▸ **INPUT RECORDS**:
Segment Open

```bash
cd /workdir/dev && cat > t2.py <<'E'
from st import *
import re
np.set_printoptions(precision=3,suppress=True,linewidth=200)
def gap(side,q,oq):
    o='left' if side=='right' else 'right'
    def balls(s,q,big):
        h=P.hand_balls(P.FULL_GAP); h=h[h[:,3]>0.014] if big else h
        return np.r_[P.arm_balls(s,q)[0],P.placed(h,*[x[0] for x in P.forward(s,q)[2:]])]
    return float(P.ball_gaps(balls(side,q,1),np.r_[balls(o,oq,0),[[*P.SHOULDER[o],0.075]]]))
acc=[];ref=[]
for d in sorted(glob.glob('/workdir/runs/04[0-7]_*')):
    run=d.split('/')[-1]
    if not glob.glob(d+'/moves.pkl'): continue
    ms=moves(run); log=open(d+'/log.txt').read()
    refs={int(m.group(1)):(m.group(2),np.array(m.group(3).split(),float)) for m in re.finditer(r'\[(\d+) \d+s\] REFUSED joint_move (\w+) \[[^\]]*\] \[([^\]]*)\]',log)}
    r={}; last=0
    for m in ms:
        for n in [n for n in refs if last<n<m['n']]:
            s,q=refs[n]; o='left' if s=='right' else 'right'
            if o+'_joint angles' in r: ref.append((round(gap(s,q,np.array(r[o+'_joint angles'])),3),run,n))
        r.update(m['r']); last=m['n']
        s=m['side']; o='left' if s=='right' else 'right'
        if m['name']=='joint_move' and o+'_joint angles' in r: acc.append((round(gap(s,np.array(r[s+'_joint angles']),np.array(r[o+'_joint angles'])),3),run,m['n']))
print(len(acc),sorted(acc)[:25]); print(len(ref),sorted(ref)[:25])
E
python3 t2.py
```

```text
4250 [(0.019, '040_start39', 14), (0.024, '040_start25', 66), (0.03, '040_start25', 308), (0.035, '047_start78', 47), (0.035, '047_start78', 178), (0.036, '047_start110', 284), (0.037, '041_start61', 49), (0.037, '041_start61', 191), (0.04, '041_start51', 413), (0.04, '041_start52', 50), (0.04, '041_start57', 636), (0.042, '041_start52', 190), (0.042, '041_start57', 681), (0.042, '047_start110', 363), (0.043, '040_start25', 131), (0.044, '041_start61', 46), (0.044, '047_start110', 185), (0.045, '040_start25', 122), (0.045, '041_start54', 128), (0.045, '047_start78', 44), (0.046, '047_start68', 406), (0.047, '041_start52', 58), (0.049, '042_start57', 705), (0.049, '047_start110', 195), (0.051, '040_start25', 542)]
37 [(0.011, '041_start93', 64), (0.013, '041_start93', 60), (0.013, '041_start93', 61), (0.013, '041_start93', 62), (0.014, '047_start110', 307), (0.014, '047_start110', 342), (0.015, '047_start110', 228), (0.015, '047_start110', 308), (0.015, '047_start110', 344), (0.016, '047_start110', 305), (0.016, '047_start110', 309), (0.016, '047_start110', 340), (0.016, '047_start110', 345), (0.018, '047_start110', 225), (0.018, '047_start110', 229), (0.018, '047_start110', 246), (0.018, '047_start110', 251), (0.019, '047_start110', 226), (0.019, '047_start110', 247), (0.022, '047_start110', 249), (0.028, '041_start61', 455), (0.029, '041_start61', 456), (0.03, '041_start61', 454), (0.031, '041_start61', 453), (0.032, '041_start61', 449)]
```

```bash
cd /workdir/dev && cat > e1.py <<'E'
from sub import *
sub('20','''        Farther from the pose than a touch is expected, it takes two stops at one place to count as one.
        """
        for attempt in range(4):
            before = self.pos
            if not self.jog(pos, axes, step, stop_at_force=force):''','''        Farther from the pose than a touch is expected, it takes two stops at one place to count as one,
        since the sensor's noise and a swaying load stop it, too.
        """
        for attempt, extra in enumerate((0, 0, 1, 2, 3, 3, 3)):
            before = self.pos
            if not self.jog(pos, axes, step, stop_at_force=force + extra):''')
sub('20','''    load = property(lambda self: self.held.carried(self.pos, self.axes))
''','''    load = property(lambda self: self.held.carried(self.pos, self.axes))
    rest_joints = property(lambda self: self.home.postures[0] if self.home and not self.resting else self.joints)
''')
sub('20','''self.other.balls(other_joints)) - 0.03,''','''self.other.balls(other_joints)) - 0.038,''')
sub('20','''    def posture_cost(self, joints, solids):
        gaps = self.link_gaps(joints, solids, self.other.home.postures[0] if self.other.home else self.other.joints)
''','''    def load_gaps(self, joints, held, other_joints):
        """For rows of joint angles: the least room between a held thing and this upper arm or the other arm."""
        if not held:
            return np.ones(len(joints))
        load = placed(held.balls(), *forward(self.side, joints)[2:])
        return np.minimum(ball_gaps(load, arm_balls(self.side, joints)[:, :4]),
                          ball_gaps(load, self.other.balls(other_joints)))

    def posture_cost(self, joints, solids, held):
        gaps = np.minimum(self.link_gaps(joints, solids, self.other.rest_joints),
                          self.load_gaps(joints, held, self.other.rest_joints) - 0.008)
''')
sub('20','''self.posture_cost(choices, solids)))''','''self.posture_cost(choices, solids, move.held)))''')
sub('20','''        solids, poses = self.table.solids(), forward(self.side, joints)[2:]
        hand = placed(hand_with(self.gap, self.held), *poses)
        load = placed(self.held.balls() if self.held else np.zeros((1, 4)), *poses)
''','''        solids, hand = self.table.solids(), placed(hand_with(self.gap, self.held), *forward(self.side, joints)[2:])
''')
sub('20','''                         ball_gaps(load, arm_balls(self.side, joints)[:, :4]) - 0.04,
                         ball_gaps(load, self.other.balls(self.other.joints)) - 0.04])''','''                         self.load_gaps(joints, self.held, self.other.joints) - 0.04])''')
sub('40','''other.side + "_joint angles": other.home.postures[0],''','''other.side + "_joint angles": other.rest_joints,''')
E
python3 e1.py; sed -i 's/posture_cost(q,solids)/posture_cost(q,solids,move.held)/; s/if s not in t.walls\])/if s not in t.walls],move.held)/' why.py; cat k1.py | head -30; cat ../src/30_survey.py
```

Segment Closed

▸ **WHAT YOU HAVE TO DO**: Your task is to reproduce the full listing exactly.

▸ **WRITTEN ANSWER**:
```bash
cd /workdir/dev && cat > t2.py <<'E'
from st import *
import re
np.set_printoptions(precision=3,suppress=True,linewidth=200)
def gap(side,q,oq):
    o='left' if side=='right' else 'right'
    def balls(s,q,big):
        h=P.hand_balls(P.FULL_GAP); h=h[h[:,3]>0.014] if big else h
        return np.r_[P.arm_balls(s,q)[0],P.placed(h,*[x[0] for x in P.forward(s,q)[2:]])]
    return float(P.ball_gaps(balls(side,q,1),np.r_[balls(o,oq,0),[[*P.SHOULDER[o],0.075]]]))
acc=[];ref=[]
for d in sorted(glob.glob('/workdir/runs/04[0-7]_*')):
    run=d.split('/')[-1]
    if not glob.glob(d+'/moves.pkl'): continue
    ms=moves(run); log=open(d+'/log.txt').read()
    refs={int(m.group(1)):(m.group(2),np.array(m.group(3).split(),float)) for m in re.finditer(r'\[(\d+) \d+s\] REFUSED joint_move (\w+) \[[^\]]*\] \[([^\]]*)\]',log)}
    r={}; last=0
    for m in ms:
        for n in [n for n in refs if last<n<m['n']]:
            s,q=refs[n]; o='left' if s=='right' else 'right'
            if o+'_joint angles' in r: ref.append((round(gap(s,q,np.array(r[o+'_joint angles'])),3),run,n))
        r.update(m['r']); last=m['n']
        s=m['side']; o='left' if s=='right' else 'right'
        if m['name']=='joint_move' and o+'_joint angles' in r: acc.append((round(gap(s,np.array(r[s+'_joint angles']),np.array(r[o+'_joint angles'])),3),run,m['n']))
print(len(acc),sorted(acc)[:25]); print(len(ref),sorted(ref)[:25])
E
python3 t2.py
```

```text
4250 [(0.019, '040_start39', 14), (0.024, '040_start25', 66), (0.03, '040_start25', 308), (0.035, '047_start78', 47), (0.035, '047_start78', 178), (0.036, '047_start110', 284), (0.037, '041_start61', 49), (0.037, '041_start61', 191), (0.04, '041_start51', 413), (0.04, '041_start52', 50), (0.04, '041_start57', 636), (0.042, '041_start52', 190), (0.042, '041_start57', 681), (0.042, '047_start110', 363), (0.043, '040_start25', 131), (0.044, '041_start61', 46), (0.044, '047_start110', 185), (0.045, '040_start25', 122), (0.045, '041_start54', 128), (0.045, '047_start78', 44), (0.046, '047_start68', 406), (0.047, '041_start52', 58), (0.049, '042_start57', 705), (0.049, '047_start110', 195), (0.051, '040_start25', 542)]
37 [(0.011, '041_start93', 64), (0.013, '041_start93', 60), (0.013, '041_start93', 61), (0.013, '041_start93', 62), (0.014, '047_start110', 307), (0.014, '047_start110', 342), (0.015, '047_start110', 228), (0.015, '047_start110', 308), (0.015, '047_start110', 344), (0.016, '047_start110', 305), (0.016, '047_start110', 309), (0.016, '047_start110', 340), (0.016, '047_start110', 345), (0.018, '047_start110', 225), (0.018, '047_start110', 229), (0.018, '047_start110', 246), (0.018, '047_start110', 251), (0.019, '047_start110', 226), (0.019, '047_start110', 247), (0.022, '047_start110', 249), (0.028, '041_start61', 455), (0.029, '041_start61', 456), (0.03, '041_start61', 454), (0.031, '041_start61', 453), (0.032, '041_start61', 449)]
```

```bash
cd /workdir/dev && cat > e1.py <<'E'
from sub import *
sub('20','''        Farther from the pose than a touch is expected, it takes two stops at one place to count as one.
        """
        for attempt in range(4):
            before = self.pos
            if not self.jog(pos, axes, step, stop_at_force=force):''','''        Farther from the pose than a touch is expected, it takes two stops at one place to count as one,
        since the sensor's noise and a swaying load stop it, too.
        """
        for attempt, extra in enumerate((0, 0, 1, 2, 3, 3, 3)):
            before = self.pos
            if not self.jog(pos, axes, step, stop_at_force=force + extra):''')
sub('20','''    load = property(lambda self: self.held.carried(self.pos, self.axes))
''','''    load = property(lambda self: self.held.carried(self.pos, self.axes))
    rest_joints = property(lambda self: self.home.postures[0] if self.home and not self.resting else self.joints)
''')
sub('20','''self.other.balls(other_joints)) - 0.03,''','''self.other.balls(other_joints)) - 0.038,''')
sub('20','''    def posture_cost(self, joints, solids):
        gaps = self.link_gaps(joints, solids, self.other.home.postures[0] if self.other.home else self.other.joints)
''','''    def load_gaps(self, joints, held, other_joints):
        """For rows of joint angles: the least room between a held thing and this upper arm or the other arm."""
        if not held:
            return np.ones(len(joints))
        load = placed(held.balls(), *forward(self.side, joints)[2:])
        return np.minimum(ball_gaps(load, arm_balls(self.side, joints)[:, :4]),
                          ball_gaps(load, self.other.balls(other_joints)))

    def posture_cost(self, joints, solids, held):
        gaps = np.minimum(self.link_gaps(joints, solids, self.other.rest_joints),
                          self.load_gaps(joints, held, self.other.rest_joints) - 0.008)
''')
sub('20','''self.posture_cost(choices, solids)))''','''self.posture_cost(choices, solids, move.held)))''')
sub('20','''        solids, poses = self.table.solids(), forward(self.side, joints)[2:]
        hand = placed(hand_with(self.gap, self.held), *poses)
        load = placed(self.held.balls() if self.held else np.zeros((1, 4)), *poses)
''','''        solids, hand = self.table.solids(), placed(hand_with(self.gap, self.held), *forward(self.side, joints)[2:])
''')
sub('20','''                         ball_gaps(load, arm_balls(self.side, joints)[:, :4]) - 0.04,
                         ball_gaps(load, self.other.balls(self.other.joints)) - 0.04])''','''                         self.load_gaps(joints, self.held, self.other.joints) - 0.04])''')
sub('40','''other.side + "_joint angles": other.home.postures[0],''','''other.side + "_joint angles": other.rest_joints,''')
E
python3 e1.py; sed -i 's/posture_cost(q,solids)/posture_cost(q,solids,move.held)/; s/if s not in t.walls\])/if s not in t.walls],move.held)/' why.py; cat k1.py | head -30; cat ../src/30_survey.py
```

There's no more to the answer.